Qual è la mia esperienza?

Sono Esperta in “Tecniche per la rieducazione dei disturbi specifici di apprendimento”, iscritta all'albo professionale TSRM e PSRM n.20.

Dopo la laurea in Logopedia, in aprile 2019, ho conseguito il Master Universitario Interateneo presso l’Universitá di Modena e Reggio avente come direttore scientifico professore Giacomo Stella.

Oltre alla formazione universitaria, ho seguito il percorso per il metodo PROMPT © (Prompt per la Riorganizzazione di Target Fonetici Muscolari Orali). Si tratta di un approccio multidimensionale sviluppato specificatamente per il trattamento cognitivo-comunicativo-linguistico che riconoscono nel deficit del controllo motorio articolatorio una parte importante delle difficoltà sperimentate dal paziente.

Tra i miei ambiti di intervento, applico percorsi individualizzati di tele-riabilitazione per i disturbi specifici dell’apprendimento attraverso specifici software Ridinet.

Da qualche anno a questa parte, sono membro dell’equipe autorizzata dall’ASL della regione Lombardia ad attività e diagnosi e prima certificazione dei disturbi specifici di apprendimento (DSA) delle province di Lecco, Bergamo, Monza e Brianza e Milano.
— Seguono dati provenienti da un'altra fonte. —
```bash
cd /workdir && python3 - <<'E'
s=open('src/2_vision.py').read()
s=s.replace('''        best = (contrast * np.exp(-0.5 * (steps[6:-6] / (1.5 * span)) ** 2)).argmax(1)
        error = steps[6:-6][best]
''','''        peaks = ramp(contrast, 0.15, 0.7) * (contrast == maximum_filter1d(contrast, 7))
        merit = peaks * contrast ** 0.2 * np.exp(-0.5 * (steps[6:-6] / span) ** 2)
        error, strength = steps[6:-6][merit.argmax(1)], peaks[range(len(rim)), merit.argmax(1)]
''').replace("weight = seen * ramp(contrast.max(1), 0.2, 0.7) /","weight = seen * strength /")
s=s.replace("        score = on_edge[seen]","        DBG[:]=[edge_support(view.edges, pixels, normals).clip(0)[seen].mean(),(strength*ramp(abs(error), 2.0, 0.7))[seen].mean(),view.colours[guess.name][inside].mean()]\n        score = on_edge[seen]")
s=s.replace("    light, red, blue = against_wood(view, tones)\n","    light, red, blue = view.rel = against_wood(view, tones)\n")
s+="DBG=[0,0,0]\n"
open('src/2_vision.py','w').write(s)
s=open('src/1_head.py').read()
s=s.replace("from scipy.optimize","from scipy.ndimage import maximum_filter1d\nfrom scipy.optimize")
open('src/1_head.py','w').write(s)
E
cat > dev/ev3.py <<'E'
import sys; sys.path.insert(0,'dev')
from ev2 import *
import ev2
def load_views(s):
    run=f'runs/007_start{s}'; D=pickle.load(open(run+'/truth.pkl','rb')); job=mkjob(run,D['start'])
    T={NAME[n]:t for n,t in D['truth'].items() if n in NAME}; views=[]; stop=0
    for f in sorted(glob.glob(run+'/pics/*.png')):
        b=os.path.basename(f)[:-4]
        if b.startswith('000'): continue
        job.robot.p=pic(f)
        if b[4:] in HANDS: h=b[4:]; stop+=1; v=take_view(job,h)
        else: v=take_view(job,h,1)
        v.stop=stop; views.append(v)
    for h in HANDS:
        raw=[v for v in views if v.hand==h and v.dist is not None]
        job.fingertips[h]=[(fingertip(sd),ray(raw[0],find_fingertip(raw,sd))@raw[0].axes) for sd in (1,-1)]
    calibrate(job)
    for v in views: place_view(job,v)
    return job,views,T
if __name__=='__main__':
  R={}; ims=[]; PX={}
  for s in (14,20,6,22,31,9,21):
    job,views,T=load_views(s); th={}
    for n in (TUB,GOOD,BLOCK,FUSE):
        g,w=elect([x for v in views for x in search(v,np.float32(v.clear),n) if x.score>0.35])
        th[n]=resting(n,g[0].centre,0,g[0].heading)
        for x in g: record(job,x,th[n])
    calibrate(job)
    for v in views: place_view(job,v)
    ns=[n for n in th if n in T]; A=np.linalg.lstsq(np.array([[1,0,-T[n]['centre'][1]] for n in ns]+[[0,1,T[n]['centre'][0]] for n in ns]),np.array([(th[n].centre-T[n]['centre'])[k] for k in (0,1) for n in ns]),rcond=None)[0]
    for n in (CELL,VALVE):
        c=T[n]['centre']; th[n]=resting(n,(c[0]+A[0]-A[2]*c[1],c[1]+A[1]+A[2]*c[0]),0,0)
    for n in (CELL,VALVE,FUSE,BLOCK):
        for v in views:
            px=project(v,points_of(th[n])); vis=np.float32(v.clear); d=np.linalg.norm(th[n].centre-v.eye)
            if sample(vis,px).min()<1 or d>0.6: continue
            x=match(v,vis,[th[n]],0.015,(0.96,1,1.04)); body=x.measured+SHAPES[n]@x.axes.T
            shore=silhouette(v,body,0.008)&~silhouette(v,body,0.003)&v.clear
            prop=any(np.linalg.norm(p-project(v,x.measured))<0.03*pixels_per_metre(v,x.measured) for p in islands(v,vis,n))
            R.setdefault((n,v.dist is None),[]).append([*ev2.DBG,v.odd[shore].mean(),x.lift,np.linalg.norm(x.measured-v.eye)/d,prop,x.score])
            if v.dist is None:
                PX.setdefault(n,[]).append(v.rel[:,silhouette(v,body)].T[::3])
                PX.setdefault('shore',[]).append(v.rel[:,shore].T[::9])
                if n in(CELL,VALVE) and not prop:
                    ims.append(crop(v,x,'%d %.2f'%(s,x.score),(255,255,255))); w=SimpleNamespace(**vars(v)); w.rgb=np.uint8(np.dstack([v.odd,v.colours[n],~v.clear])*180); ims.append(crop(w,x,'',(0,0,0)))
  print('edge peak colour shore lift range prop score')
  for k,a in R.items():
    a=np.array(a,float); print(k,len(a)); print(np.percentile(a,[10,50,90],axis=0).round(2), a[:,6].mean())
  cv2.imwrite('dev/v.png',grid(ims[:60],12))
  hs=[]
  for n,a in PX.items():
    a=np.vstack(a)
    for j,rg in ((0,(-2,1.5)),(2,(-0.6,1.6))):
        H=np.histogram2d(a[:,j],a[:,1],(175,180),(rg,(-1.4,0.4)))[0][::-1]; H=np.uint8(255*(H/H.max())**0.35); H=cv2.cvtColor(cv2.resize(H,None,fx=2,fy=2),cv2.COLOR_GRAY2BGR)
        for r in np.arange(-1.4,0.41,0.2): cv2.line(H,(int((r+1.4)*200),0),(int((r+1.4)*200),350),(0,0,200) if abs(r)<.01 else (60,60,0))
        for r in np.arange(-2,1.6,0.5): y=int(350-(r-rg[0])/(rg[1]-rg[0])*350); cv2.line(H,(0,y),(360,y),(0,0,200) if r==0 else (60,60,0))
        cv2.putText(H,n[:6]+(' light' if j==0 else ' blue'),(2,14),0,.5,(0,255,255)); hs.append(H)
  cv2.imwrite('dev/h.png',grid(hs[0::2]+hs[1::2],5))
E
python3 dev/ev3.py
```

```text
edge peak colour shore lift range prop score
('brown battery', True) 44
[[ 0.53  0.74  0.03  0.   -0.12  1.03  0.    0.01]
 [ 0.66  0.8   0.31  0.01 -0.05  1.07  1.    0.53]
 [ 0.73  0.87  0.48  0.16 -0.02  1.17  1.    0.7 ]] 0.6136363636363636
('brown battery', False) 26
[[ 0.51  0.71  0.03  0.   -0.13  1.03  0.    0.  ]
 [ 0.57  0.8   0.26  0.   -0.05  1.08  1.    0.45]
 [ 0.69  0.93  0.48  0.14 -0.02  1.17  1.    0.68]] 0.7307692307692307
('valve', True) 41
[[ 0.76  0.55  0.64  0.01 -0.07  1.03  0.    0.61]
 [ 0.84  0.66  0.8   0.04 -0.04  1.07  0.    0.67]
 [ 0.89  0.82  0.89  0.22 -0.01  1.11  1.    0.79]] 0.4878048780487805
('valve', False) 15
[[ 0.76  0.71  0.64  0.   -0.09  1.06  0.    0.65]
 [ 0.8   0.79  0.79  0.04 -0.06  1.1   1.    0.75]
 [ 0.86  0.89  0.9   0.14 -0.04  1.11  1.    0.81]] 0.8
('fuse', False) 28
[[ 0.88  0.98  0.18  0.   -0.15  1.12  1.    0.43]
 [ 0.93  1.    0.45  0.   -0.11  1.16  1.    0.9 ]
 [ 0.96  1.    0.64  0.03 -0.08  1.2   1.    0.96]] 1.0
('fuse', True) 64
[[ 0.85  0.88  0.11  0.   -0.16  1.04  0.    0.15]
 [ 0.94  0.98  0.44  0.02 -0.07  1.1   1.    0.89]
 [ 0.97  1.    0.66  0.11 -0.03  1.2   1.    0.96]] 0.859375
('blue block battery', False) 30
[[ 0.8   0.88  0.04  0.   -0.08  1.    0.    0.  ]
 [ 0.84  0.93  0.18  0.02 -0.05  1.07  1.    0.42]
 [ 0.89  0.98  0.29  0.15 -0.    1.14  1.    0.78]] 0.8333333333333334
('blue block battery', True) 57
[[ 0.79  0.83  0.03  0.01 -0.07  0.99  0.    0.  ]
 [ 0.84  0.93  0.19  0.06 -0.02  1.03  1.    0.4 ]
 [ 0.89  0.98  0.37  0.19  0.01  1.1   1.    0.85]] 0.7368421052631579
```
Ci sono agevolazioni fiscali per l'acquisto di dispositivi per i bambini con DSA?

In molti genitori, dato il periodo, mi stanno chiedendo se ci sono agevolazioni per l'acquisto di un computer o tablet per i loro bambini con Disturbo Specifico di Apprendimento (DSA).

"In casa abbiamo solo due computer ma noi dobbiamo lavorare e entrambi i bambini sono in quarantena, hanno le video-lezioni, non sappiamo come fare!"

Vi riporto alcune informazioni che potrebbero servirvi, provenienti direttamente dal sito dell'Agenzia dell'Entrate:

Rientrano nell’agevolazione gli acquisti di strumenti compensativi e di sussidi tecnici e informatici necessari all’apprendimento, alla comunicazione verbale oppure utili ad assicurare ritmi graduali di acquisizione delle lingue straniere.

Chi sono i beneficiari La detrazione del 19% dall’Irpef spetta ai soggetti, sia minori che maggiorenni, con diagnosi di Disturbo Specifico dell’Apprendimento (DSA) per l’acquisto di strumenti compensativi e di sussidi tecnici e informatici fino al completamento della scuola secondaria di secondo grado.

L’agevolazione spetta anche per le spese sostenute per i figli (e in generale i familiari per i quali è riconosciuta una detrazione per carichi di famiglia).

Cosa fare per portare in detrazione le spese Ai fini dell’agevolazione occorre che il beneficiario sia in possesso di un certificato rilasciato dal Servizio sanitario nazionale, da specialisti o strutture accreditate, che attesti per sé, o per il proprio familiare, la diagnosi di DSA.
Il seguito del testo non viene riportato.